Why does "locate filename | xargs vim" cause strange terminal behaviour?

While 'reset' fixes the problem, you can also explicitely re-activate the echo behaviour with:

stty echo

An other alternative is to execute xargs with the -o option. From the man page:

-o      Reopen stdin as /dev/tty in the child process before executing
        the command.  This is useful if you want xargs to run an interac-
        tive application.

Note, -o is a BSD extension to xargs.

A more portable means to achieve the same effect is:

xargs sh -c 'vim "$@" < /dev/tty' vim

Vim expects to be connected to a real terminal and sends codes appropriate to that.

Reset the terminal with

reset

The easiest workaround:

locate 50local.policy | xargs gvim

Rationale gui vim doesn't require a terminal

Otherwise:

vim $(locate 50local.policy)

Rationale vim is started directly connected to the terminal (instead of as a child process under xargs which in turn runs in a subshell with stdin/stdout connected to pipes instead of a terminal).
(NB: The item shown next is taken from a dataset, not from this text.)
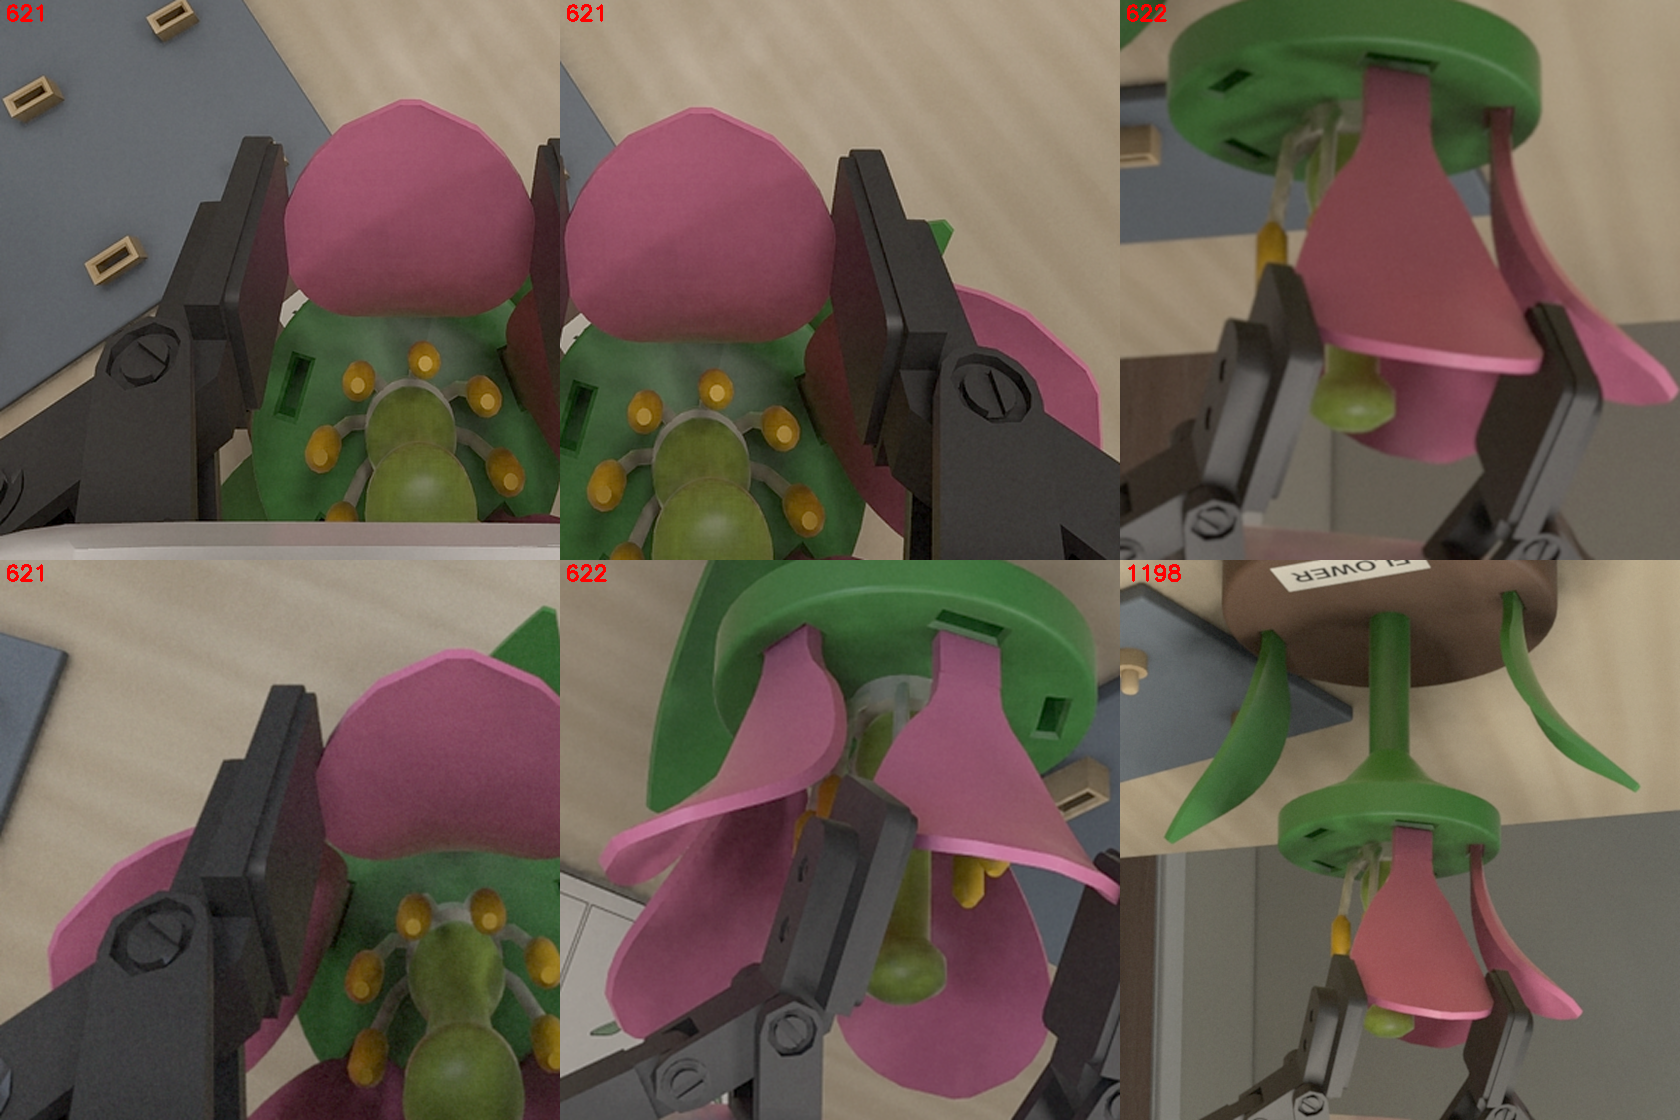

It is like saying

vim /usr/some/dir/50local.policy /usr/local/some/dir/50local.policy

Alternatively

You can dodge the issue by not starting vim with the arguments, but adding the arguments from vim! Vim is in fact a lot better at running shells than shells are at running vim.

Whilst in vim:

:args `locate 50local.policy`
:rewind

This sets the argument list to the files returned from the shell command between the ticks; :rewind then goes to the first file from that list. If you were editing multiple matches, try this:

:w|next

This sequence of commands (separated by |) writes the current buffer to file, then goes to the next file in the args list.